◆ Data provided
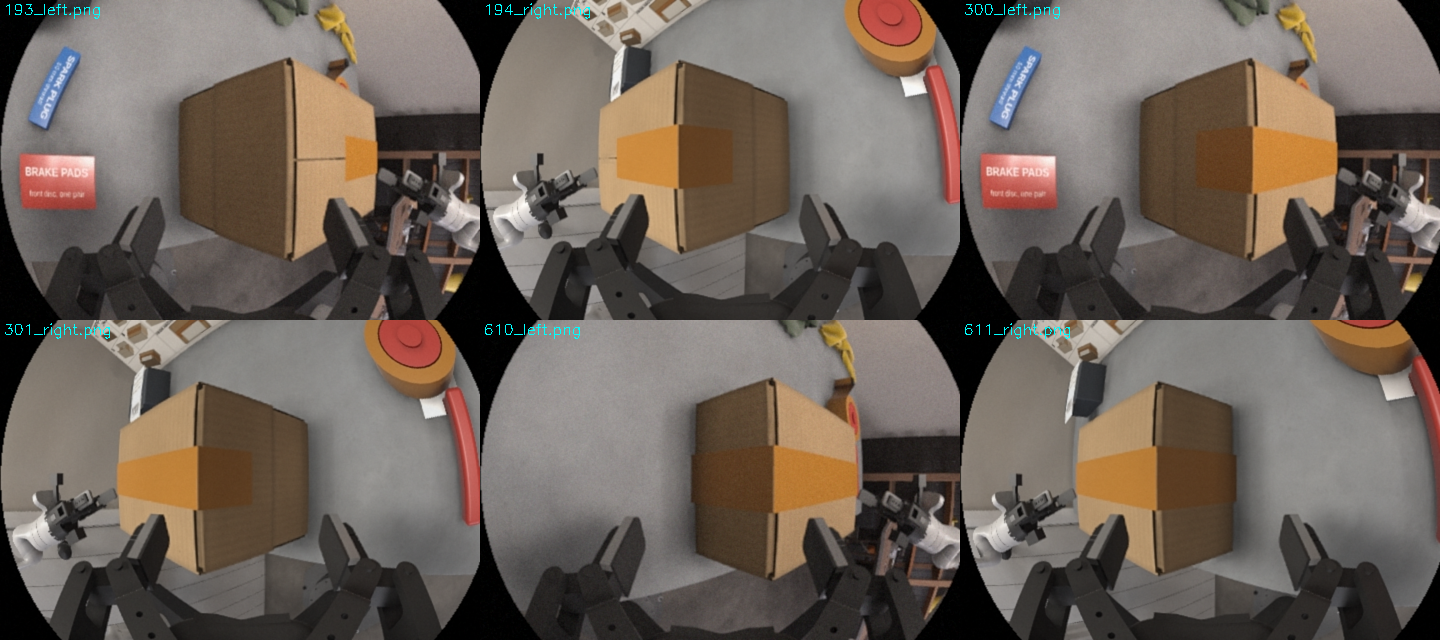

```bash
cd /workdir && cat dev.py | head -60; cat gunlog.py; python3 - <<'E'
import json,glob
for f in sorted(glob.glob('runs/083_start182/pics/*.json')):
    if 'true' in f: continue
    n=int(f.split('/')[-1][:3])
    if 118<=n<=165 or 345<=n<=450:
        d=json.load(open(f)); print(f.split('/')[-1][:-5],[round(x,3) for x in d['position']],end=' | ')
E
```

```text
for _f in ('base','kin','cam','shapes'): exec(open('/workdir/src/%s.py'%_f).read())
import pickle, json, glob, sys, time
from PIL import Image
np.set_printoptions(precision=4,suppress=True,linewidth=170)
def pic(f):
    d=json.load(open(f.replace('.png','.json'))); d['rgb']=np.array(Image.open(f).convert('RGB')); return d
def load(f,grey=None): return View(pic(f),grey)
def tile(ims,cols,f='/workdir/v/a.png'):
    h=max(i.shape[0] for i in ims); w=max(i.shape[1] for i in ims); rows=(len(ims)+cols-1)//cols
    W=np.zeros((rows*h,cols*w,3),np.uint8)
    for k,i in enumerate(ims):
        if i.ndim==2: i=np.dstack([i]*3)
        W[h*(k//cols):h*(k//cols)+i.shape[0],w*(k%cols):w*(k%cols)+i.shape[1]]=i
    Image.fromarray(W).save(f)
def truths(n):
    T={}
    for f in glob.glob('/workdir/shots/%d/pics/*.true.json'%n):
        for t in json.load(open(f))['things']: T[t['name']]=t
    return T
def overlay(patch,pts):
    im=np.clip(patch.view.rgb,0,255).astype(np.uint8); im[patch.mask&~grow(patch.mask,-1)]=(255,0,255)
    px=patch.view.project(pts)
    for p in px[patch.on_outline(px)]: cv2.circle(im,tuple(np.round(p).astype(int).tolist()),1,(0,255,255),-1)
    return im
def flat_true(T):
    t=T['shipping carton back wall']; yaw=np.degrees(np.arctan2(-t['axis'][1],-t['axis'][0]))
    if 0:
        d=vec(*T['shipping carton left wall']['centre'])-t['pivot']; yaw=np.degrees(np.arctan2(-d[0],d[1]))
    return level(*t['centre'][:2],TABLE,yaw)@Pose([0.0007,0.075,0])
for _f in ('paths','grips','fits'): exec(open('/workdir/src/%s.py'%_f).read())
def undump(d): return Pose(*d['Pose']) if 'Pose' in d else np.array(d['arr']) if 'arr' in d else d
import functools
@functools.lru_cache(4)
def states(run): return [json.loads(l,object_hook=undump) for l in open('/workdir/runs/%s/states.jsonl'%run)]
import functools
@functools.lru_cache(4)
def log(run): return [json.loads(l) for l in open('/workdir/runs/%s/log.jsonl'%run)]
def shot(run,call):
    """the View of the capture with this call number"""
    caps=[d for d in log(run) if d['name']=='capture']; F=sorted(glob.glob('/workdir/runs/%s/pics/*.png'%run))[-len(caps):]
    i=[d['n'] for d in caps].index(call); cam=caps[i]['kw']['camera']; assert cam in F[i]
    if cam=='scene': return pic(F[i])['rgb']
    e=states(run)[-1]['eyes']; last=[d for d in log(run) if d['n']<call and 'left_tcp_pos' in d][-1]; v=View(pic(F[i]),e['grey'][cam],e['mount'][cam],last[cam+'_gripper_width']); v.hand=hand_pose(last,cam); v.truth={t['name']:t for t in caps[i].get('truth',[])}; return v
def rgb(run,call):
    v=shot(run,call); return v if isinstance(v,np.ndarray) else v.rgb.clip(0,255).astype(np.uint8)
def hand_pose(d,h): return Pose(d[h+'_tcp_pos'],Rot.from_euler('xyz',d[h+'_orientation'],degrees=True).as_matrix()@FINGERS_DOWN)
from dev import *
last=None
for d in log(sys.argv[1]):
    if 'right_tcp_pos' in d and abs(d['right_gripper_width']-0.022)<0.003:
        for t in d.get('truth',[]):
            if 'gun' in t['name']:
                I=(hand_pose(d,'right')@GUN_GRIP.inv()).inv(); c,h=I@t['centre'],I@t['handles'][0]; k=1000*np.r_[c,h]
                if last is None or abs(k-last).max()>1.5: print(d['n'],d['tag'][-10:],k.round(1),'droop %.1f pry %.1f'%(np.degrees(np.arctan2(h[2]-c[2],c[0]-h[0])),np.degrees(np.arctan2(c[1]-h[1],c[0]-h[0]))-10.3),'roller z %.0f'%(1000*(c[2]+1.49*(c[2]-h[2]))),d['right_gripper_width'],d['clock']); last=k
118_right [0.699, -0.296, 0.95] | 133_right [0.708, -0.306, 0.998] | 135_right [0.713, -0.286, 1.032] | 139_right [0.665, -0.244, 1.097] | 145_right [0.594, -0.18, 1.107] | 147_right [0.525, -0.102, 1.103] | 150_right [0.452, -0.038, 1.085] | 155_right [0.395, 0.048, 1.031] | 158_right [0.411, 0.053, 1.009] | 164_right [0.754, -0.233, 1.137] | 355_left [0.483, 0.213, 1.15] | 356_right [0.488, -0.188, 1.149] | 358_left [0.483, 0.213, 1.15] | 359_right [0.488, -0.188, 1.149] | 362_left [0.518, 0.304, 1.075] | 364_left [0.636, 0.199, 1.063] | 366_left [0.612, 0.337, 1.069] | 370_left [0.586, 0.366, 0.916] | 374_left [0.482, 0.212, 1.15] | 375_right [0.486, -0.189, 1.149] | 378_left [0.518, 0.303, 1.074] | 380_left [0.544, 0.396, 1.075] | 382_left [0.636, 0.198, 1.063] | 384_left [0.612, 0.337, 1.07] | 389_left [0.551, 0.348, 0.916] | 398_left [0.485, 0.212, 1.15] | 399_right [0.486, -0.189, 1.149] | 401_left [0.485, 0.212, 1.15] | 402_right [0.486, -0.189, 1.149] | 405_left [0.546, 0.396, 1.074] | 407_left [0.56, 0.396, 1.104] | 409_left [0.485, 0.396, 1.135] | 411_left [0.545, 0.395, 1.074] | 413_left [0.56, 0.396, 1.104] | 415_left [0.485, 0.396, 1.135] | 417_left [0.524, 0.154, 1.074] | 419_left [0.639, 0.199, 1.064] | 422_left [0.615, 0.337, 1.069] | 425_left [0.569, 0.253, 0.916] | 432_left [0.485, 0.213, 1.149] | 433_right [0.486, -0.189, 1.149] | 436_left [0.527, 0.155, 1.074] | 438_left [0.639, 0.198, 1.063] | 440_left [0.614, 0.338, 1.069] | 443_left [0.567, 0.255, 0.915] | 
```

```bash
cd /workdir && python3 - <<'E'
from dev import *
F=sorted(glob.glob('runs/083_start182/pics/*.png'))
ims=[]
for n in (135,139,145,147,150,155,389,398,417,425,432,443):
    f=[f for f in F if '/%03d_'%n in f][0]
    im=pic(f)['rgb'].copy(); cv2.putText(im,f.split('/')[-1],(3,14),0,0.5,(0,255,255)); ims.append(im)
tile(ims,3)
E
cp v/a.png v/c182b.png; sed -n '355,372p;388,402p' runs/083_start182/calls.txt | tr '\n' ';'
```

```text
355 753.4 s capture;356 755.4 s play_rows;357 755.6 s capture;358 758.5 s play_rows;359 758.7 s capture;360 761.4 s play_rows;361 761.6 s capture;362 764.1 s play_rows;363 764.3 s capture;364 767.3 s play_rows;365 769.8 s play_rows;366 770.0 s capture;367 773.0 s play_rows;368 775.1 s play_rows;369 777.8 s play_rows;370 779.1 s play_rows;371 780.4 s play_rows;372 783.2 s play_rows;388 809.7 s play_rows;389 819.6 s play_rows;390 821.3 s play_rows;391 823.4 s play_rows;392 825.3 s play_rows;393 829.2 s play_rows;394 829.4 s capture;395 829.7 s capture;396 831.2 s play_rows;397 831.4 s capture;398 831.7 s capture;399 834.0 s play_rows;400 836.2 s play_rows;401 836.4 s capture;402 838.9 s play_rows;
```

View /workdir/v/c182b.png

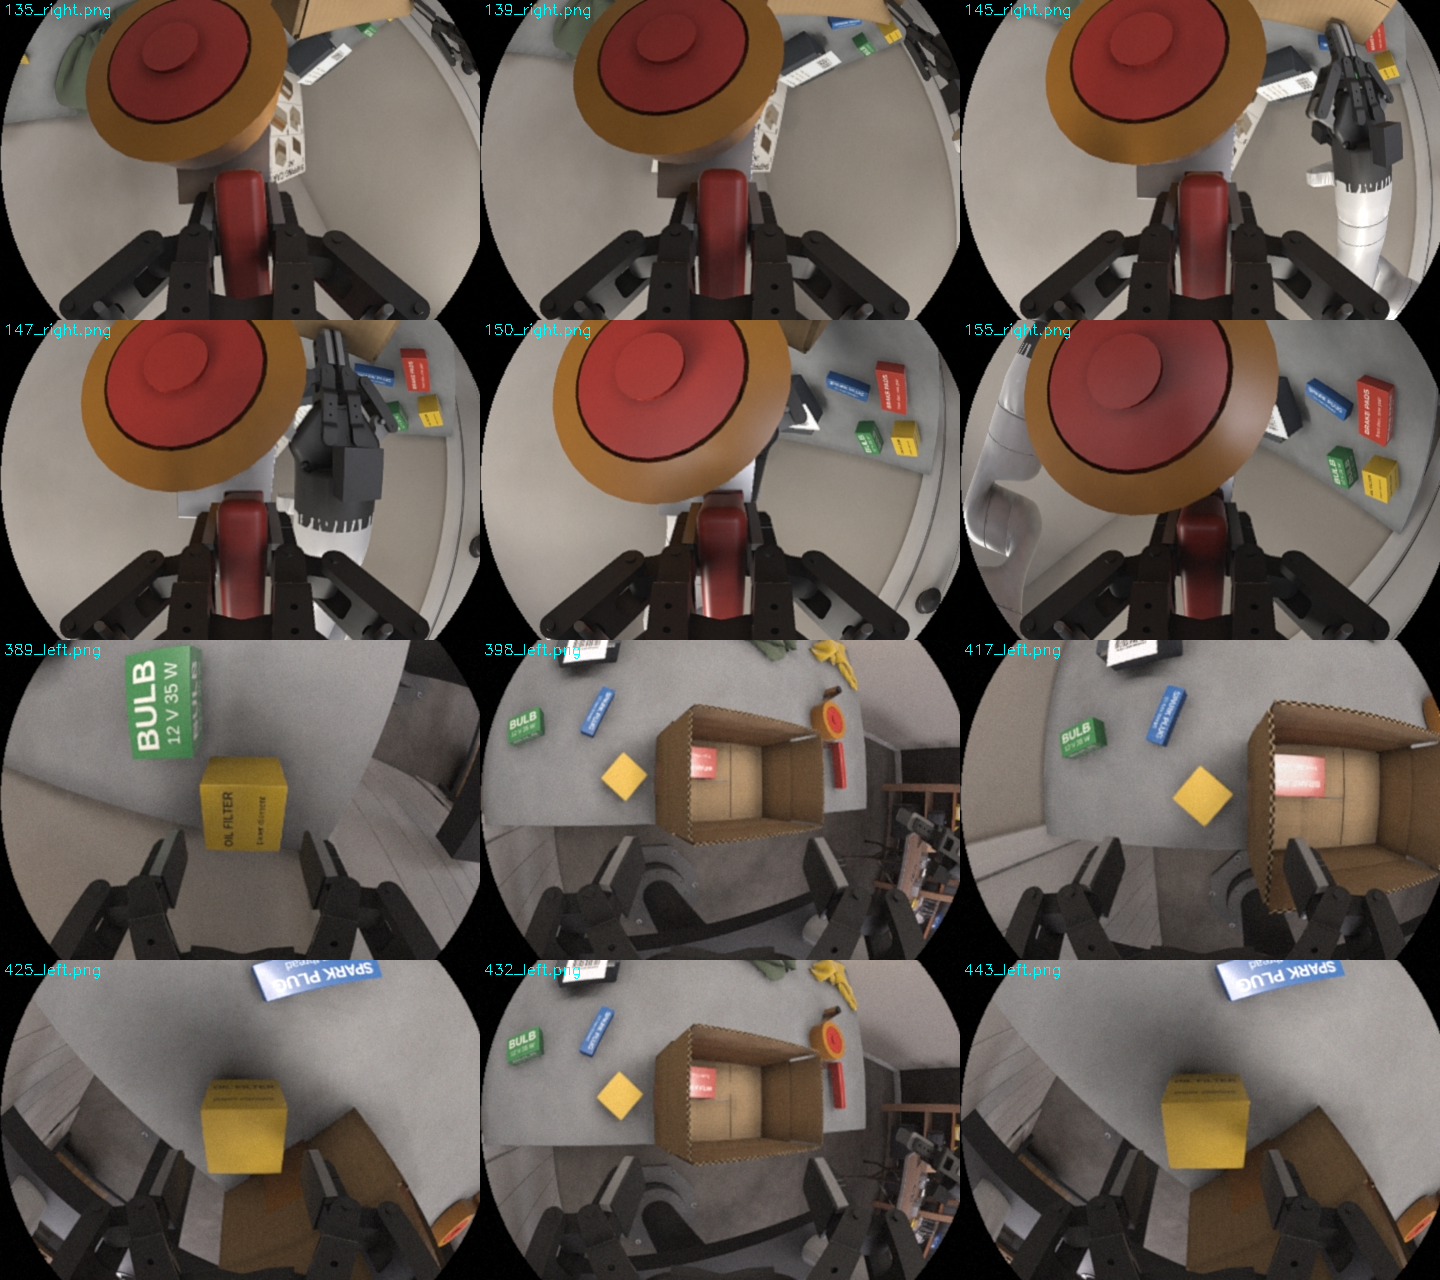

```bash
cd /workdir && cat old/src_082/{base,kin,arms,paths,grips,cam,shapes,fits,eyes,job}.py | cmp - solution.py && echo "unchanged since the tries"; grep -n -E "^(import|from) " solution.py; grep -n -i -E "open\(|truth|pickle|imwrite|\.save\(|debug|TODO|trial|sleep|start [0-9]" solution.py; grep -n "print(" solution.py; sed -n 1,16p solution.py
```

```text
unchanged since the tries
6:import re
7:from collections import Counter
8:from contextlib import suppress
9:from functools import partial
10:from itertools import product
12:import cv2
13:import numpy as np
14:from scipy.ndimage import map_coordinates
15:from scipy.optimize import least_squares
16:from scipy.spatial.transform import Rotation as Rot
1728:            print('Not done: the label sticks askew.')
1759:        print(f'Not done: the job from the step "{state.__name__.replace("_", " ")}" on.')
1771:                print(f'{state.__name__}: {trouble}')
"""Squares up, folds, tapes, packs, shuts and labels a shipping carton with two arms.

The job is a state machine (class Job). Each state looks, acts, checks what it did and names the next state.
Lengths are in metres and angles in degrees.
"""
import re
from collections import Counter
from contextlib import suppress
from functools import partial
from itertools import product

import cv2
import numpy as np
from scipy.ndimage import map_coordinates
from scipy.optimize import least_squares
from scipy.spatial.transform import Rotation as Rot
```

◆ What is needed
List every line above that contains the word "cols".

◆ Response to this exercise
def tile(ims,cols,f='/workdir/v/a.png'):
    h=max(i.shape[0] for i in ims); w=max(i.shape[1] for i in ims); rows=(len(ims)+cols-1)//cols
    W=np.zeros((rows*h,cols*w,3),np.uint8)
        W[h*(k//cols):h*(k//cols)+i.shape[0],w*(k%cols):w*(k%cols)+i.shape[1]]=i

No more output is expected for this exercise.